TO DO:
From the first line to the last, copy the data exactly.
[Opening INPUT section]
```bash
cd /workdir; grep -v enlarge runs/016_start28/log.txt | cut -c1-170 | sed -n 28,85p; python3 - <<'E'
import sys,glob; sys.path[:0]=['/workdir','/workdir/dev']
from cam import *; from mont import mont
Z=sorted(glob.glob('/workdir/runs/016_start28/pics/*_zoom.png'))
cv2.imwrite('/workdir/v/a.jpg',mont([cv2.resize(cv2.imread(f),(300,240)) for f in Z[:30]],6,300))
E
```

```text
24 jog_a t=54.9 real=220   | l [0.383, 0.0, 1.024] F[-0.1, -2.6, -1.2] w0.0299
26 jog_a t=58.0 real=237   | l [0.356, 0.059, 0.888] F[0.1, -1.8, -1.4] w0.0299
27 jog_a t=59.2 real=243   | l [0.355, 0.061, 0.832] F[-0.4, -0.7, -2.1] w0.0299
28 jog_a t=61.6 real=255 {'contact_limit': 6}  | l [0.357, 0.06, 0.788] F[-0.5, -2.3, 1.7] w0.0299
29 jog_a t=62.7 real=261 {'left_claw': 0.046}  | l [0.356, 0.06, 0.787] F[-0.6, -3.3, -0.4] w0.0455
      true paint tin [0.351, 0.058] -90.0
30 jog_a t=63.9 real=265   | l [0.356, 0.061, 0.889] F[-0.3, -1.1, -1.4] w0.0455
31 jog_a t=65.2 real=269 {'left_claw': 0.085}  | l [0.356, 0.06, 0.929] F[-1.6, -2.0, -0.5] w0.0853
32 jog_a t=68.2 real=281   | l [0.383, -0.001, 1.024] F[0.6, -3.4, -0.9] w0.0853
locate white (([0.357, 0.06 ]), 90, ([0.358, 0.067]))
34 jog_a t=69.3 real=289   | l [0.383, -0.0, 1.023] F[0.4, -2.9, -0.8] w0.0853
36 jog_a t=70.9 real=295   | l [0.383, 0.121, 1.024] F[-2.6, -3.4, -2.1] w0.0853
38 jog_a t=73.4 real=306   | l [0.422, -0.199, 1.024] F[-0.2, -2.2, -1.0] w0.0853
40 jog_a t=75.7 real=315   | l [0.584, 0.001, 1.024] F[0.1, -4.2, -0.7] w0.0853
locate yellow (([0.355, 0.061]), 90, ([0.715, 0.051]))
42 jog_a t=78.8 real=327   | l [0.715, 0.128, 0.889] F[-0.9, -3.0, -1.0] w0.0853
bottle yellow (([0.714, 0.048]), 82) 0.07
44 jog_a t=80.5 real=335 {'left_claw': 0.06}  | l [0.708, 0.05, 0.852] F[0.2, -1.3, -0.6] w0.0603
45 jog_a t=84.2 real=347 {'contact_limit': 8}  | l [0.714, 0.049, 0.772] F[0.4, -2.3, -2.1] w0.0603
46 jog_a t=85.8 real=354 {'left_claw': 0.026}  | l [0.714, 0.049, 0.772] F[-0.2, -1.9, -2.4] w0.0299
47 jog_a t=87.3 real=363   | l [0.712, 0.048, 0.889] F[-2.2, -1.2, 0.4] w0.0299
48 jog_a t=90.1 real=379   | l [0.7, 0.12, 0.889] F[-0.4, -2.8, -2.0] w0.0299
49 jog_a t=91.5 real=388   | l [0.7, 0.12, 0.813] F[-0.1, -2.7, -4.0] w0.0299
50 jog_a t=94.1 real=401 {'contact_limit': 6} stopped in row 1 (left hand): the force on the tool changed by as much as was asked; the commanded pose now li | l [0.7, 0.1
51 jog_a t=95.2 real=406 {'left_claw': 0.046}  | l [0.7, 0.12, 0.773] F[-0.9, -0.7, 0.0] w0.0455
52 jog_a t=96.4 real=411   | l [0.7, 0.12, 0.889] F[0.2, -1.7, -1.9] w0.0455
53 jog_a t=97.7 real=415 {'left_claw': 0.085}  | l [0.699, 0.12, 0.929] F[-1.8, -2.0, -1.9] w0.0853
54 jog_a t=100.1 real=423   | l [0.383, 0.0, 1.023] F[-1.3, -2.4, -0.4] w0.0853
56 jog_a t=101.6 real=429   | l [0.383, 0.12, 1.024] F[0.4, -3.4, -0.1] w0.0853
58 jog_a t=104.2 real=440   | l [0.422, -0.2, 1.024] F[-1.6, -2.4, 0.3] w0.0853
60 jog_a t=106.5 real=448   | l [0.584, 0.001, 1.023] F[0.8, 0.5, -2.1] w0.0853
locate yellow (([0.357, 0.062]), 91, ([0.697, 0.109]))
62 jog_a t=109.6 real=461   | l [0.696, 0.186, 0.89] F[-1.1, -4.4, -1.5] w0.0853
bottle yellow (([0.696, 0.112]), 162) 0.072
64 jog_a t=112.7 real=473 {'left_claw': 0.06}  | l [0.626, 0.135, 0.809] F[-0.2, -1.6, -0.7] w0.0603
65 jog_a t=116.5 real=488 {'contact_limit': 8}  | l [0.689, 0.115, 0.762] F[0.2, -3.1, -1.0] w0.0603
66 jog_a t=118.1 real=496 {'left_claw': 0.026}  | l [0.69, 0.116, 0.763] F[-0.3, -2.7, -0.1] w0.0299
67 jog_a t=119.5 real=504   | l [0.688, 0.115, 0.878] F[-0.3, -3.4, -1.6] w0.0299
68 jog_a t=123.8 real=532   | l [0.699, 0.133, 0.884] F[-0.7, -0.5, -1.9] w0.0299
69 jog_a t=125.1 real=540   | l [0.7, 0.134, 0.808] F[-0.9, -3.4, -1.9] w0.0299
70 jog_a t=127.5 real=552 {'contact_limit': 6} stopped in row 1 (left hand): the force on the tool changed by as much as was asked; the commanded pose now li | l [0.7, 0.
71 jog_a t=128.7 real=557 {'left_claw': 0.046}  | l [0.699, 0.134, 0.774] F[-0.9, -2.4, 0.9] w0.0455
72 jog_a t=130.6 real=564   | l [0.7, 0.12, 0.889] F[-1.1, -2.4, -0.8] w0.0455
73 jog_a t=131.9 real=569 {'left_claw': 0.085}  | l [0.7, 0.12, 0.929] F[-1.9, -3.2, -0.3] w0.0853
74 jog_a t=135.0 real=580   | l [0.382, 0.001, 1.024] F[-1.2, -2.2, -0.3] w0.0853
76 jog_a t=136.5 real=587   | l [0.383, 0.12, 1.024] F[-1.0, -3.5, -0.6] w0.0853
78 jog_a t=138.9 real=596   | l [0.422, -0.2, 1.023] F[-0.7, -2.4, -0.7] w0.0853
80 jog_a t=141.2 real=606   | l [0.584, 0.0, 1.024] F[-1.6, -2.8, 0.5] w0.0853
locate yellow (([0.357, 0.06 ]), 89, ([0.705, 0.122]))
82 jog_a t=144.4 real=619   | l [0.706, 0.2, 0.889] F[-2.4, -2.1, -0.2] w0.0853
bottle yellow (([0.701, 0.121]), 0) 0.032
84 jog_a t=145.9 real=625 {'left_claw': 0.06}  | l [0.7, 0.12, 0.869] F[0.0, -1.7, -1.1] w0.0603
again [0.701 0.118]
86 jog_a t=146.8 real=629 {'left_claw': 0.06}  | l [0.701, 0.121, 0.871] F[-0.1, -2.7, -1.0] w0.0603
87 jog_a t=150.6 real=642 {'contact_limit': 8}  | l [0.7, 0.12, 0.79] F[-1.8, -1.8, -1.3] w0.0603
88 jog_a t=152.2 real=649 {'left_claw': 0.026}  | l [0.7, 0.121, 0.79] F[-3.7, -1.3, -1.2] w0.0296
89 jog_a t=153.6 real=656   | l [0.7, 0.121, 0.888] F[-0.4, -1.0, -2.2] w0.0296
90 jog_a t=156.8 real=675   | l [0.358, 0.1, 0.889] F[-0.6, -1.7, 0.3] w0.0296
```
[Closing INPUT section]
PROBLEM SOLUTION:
```bash
cd /workdir; grep -v enlarge runs/016_start28/log.txt | cut -c1-170 | sed -n 28,85p; python3 - <<'E'
import sys,glob; sys.path[:0]=['/workdir','/workdir/dev']
from cam import *; from mont import mont
Z=sorted(glob.glob('/workdir/runs/016_start28/pics/*_zoom.png'))
cv2.imwrite('/workdir/v/a.jpg',mont([cv2.resize(cv2.imread(f),(300,240)) for f in Z[:30]],6,300))
E
```

```text
24 jog_a t=54.9 real=220   | l [0.383, 0.0, 1.024] F[-0.1, -2.6, -1.2] w0.0299
26 jog_a t=58.0 real=237   | l [0.356, 0.059, 0.888] F[0.1, -1.8, -1.4] w0.0299
27 jog_a t=59.2 real=243   | l [0.355, 0.061, 0.832] F[-0.4, -0.7, -2.1] w0.0299
28 jog_a t=61.6 real=255 {'contact_limit': 6}  | l [0.357, 0.06, 0.788] F[-0.5, -2.3, 1.7] w0.0299
29 jog_a t=62.7 real=261 {'left_claw': 0.046}  | l [0.356, 0.06, 0.787] F[-0.6, -3.3, -0.4] w0.0455
      true paint tin [0.351, 0.058] -90.0
30 jog_a t=63.9 real=265   | l [0.356, 0.061, 0.889] F[-0.3, -1.1, -1.4] w0.0455
31 jog_a t=65.2 real=269 {'left_claw': 0.085}  | l [0.356, 0.06, 0.929] F[-1.6, -2.0, -0.5] w0.0853
32 jog_a t=68.2 real=281   | l [0.383, -0.001, 1.024] F[0.6, -3.4, -0.9] w0.0853
locate white (([0.357, 0.06 ]), 90, ([0.358, 0.067]))
34 jog_a t=69.3 real=289   | l [0.383, -0.0, 1.023] F[0.4, -2.9, -0.8] w0.0853
36 jog_a t=70.9 real=295   | l [0.383, 0.121, 1.024] F[-2.6, -3.4, -2.1] w0.0853
38 jog_a t=73.4 real=306   | l [0.422, -0.199, 1.024] F[-0.2, -2.2, -1.0] w0.0853
40 jog_a t=75.7 real=315   | l [0.584, 0.001, 1.024] F[0.1, -4.2, -0.7] w0.0853
locate yellow (([0.355, 0.061]), 90, ([0.715, 0.051]))
42 jog_a t=78.8 real=327   | l [0.715, 0.128, 0.889] F[-0.9, -3.0, -1.0] w0.0853
bottle yellow (([0.714, 0.048]), 82) 0.07
44 jog_a t=80.5 real=335 {'left_claw': 0.06}  | l [0.708, 0.05, 0.852] F[0.2, -1.3, -0.6] w0.0603
45 jog_a t=84.2 real=347 {'contact_limit': 8}  | l [0.714, 0.049, 0.772] F[0.4, -2.3, -2.1] w0.0603
46 jog_a t=85.8 real=354 {'left_claw': 0.026}  | l [0.714, 0.049, 0.772] F[-0.2, -1.9, -2.4] w0.0299
47 jog_a t=87.3 real=363   | l [0.712, 0.048, 0.889] F[-2.2, -1.2, 0.4] w0.0299
48 jog_a t=90.1 real=379   | l [0.7, 0.12, 0.889] F[-0.4, -2.8, -2.0] w0.0299
49 jog_a t=91.5 real=388   | l [0.7, 0.12, 0.813] F[-0.1, -2.7, -4.0] w0.0299
50 jog_a t=94.1 real=401 {'contact_limit': 6} stopped in row 1 (left hand): the force on the tool changed by as much as was asked; the commanded pose now li | l [0.7, 0.1
51 jog_a t=95.2 real=406 {'left_claw': 0.046}  | l [0.7, 0.12, 0.773] F[-0.9, -0.7, 0.0] w0.0455
52 jog_a t=96.4 real=411   | l [0.7, 0.12, 0.889] F[0.2, -1.7, -1.9] w0.0455
53 jog_a t=97.7 real=415 {'left_claw': 0.085}  | l [0.699, 0.12, 0.929] F[-1.8, -2.0, -1.9] w0.0853
54 jog_a t=100.1 real=423   | l [0.383, 0.0, 1.023] F[-1.3, -2.4, -0.4] w0.0853
56 jog_a t=101.6 real=429   | l [0.383, 0.12, 1.024] F[0.4, -3.4, -0.1] w0.0853
58 jog_a t=104.2 real=440   | l [0.422, -0.2, 1.024] F[-1.6, -2.4, 0.3] w0.0853
60 jog_a t=106.5 real=448   | l [0.584, 0.001, 1.023] F[0.8, 0.5, -2.1] w0.0853
locate yellow (([0.357, 0.062]), 91, ([0.697, 0.109]))
62 jog_a t=109.6 real=461   | l [0.696, 0.186, 0.89] F[-1.1, -4.4, -1.5] w0.0853
bottle yellow (([0.696, 0.112]), 162) 0.072
64 jog_a t=112.7 real=473 {'left_claw': 0.06}  | l [0.626, 0.135, 0.809] F[-0.2, -1.6, -0.7] w0.0603
65 jog_a t=116.5 real=488 {'contact_limit': 8}  | l [0.689, 0.115, 0.762] F[0.2, -3.1, -1.0] w0.0603
66 jog_a t=118.1 real=496 {'left_claw': 0.026}  | l [0.69, 0.116, 0.763] F[-0.3, -2.7, -0.1] w0.0299
67 jog_a t=119.5 real=504   | l [0.688, 0.115, 0.878] F[-0.3, -3.4, -1.6] w0.0299
68 jog_a t=123.8 real=532   | l [0.699, 0.133, 0.884] F[-0.7, -0.5, -1.9] w0.0299
69 jog_a t=125.1 real=540   | l [0.7, 0.134, 0.808] F[-0.9, -3.4, -1.9] w0.0299
70 jog_a t=127.5 real=552 {'contact_limit': 6} stopped in row 1 (left hand): the force on the tool changed by as much as was asked; the commanded pose now li | l [0.7, 0.
71 jog_a t=128.7 real=557 {'left_claw': 0.046}  | l [0.699, 0.134, 0.774] F[-0.9, -2.4, 0.9] w0.0455
72 jog_a t=130.6 real=564   | l [0.7, 0.12, 0.889] F[-1.1, -2.4, -0.8] w0.0455
73 jog_a t=131.9 real=569 {'left_claw': 0.085}  | l [0.7, 0.12, 0.929] F[-1.9, -3.2, -0.3] w0.0853
74 jog_a t=135.0 real=580   | l [0.382, 0.001, 1.024] F[-1.2, -2.2, -0.3] w0.0853
76 jog_a t=136.5 real=587   | l [0.383, 0.12, 1.024] F[-1.0, -3.5, -0.6] w0.0853
78 jog_a t=138.9 real=596   | l [0.422, -0.2, 1.023] F[-0.7, -2.4, -0.7] w0.0853
80 jog_a t=141.2 real=606   | l [0.584, 0.0, 1.024] F[-1.6, -2.8, 0.5] w0.0853
locate yellow (([0.357, 0.06 ]), 89, ([0.705, 0.122]))
82 jog_a t=144.4 real=619   | l [0.706, 0.2, 0.889] F[-2.4, -2.1, -0.2] w0.0853
bottle yellow (([0.701, 0.121]), 0) 0.032
84 jog_a t=145.9 real=625 {'left_claw': 0.06}  | l [0.7, 0.12, 0.869] F[0.0, -1.7, -1.1] w0.0603
again [0.701 0.118]
86 jog_a t=146.8 real=629 {'left_claw': 0.06}  | l [0.701, 0.121, 0.871] F[-0.1, -2.7, -1.0] w0.0603
87 jog_a t=150.6 real=642 {'contact_limit': 8}  | l [0.7, 0.12, 0.79] F[-1.8, -1.8, -1.3] w0.0603
88 jog_a t=152.2 real=649 {'left_claw': 0.026}  | l [0.7, 0.121, 0.79] F[-3.7, -1.3, -1.2] w0.0296
89 jog_a t=153.6 real=656   | l [0.7, 0.121, 0.888] F[-0.4, -1.0, -2.2] w0.0296
90 jog_a t=156.8 real=675   | l [0.358, 0.1, 0.889] F[-0.6, -1.7, 0.3] w0.0296
```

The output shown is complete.